= Shutter lag =

Delay when taking photos in photography

In photography, shutter lag is the delay between triggering the shutter and when the photograph is actually recorded, which includes all lag between when the shutter button is pressed and when the photo is taken, including metering and focus lag. It can be mitigated to an extent by pre-focusing and readying for action.

== Film cameras ==
In film cameras, the delay is caused by the mechanism inside the camera that opens the shutter, exposing the film. Because the process is mechanical, however, and relatively brief, shutter lag in film cameras is often only noticeable (and of any concern) to professionals. SLRs have a slight additional lag due to the time it takes to move the mirror out of the way.

== Digital cameras ==
Shutter lag is much more of a problem with digital cameras, although higher cost models tend to have less lag.

The comet-tail artifact that early CCD sensors suffered from was significantly reduced by the invention of the pinned photodiode (PPD). It was invented by Nobukazu Teranishi, Hiromitsu Shiraki and Yasuo Ishihara at NEC in 1980. The "pinned photodiode" is a photodetector structure used in almost all charge-coupled device (CCD) and CMOS image sensors (CIS) due to its low noise, high quantum efficiency and low dark current. In 1987, the PPD began to be incorporated into most CCD devices, becoming a fixture in consumer electronic video cameras and then digital still cameras. The PPD has since been used in most CCD sensors and then CMOS sensors.
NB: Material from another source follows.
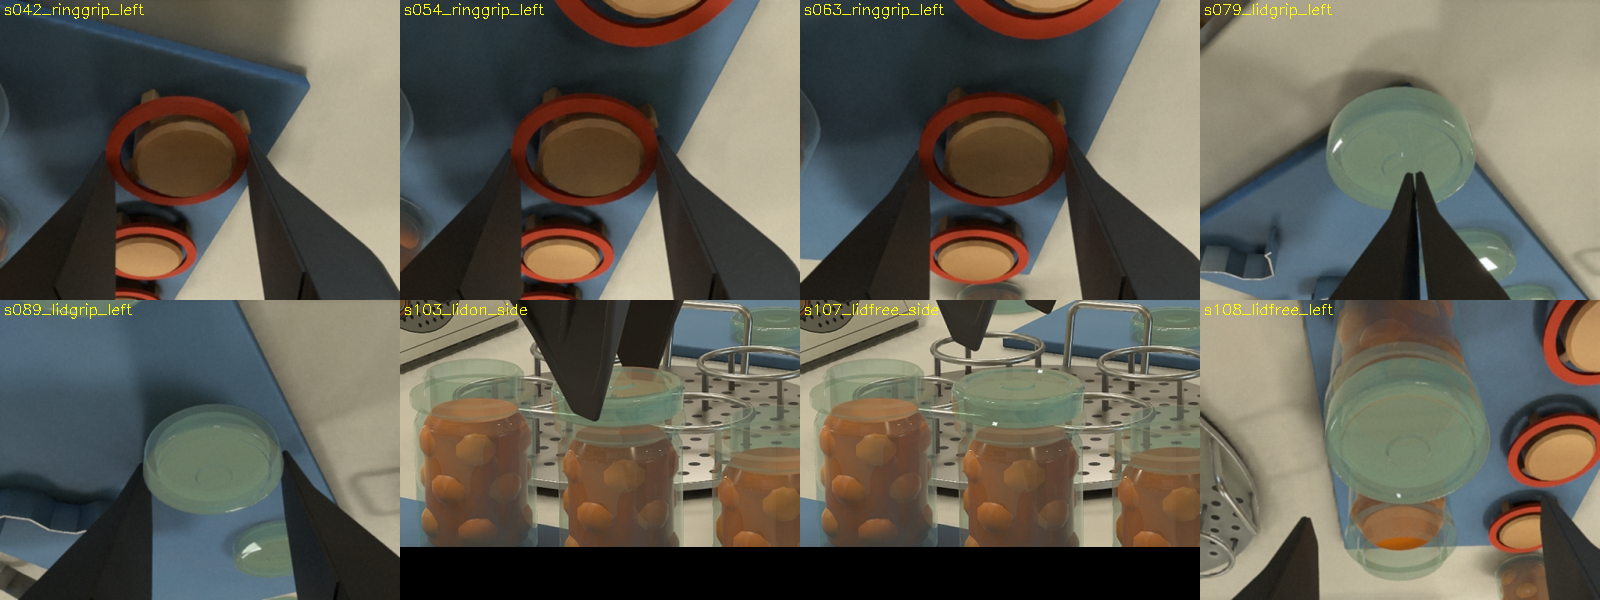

Improvements in technology, such as the speed, bandwidth and power consumption of processor chips and memory, as well as CCD technology and then CMOS sensors, have made shutter lag less of a problem. While digital SLRs have achieved lag times around 50 ms by the late 2000s, some EVILs take half as long in the 2010s. That said, the lag times of some exceptional historic devices are still unsurpassed, see table below.

== Examples of various shutter lag times ==
Note that cameras offer increasingly varied choices of fully mechanical shutter, first-curtain electronic shutter (EFCS; meaning a mechanical shutter only at the end of the exposure), or fully electronic (thus silent) shutter. This is paired with either autofocus, fully manual focus, or prefocus (half-pressing the shutter button to engage autofocus and lock exposure; then holding the button half-pressed until the decisive picture-taking moment, in which the button is depressed completely). Typically, prefocus + EFCS results in the shortest shutter lag (see the following individual sources with measurements for all available modi).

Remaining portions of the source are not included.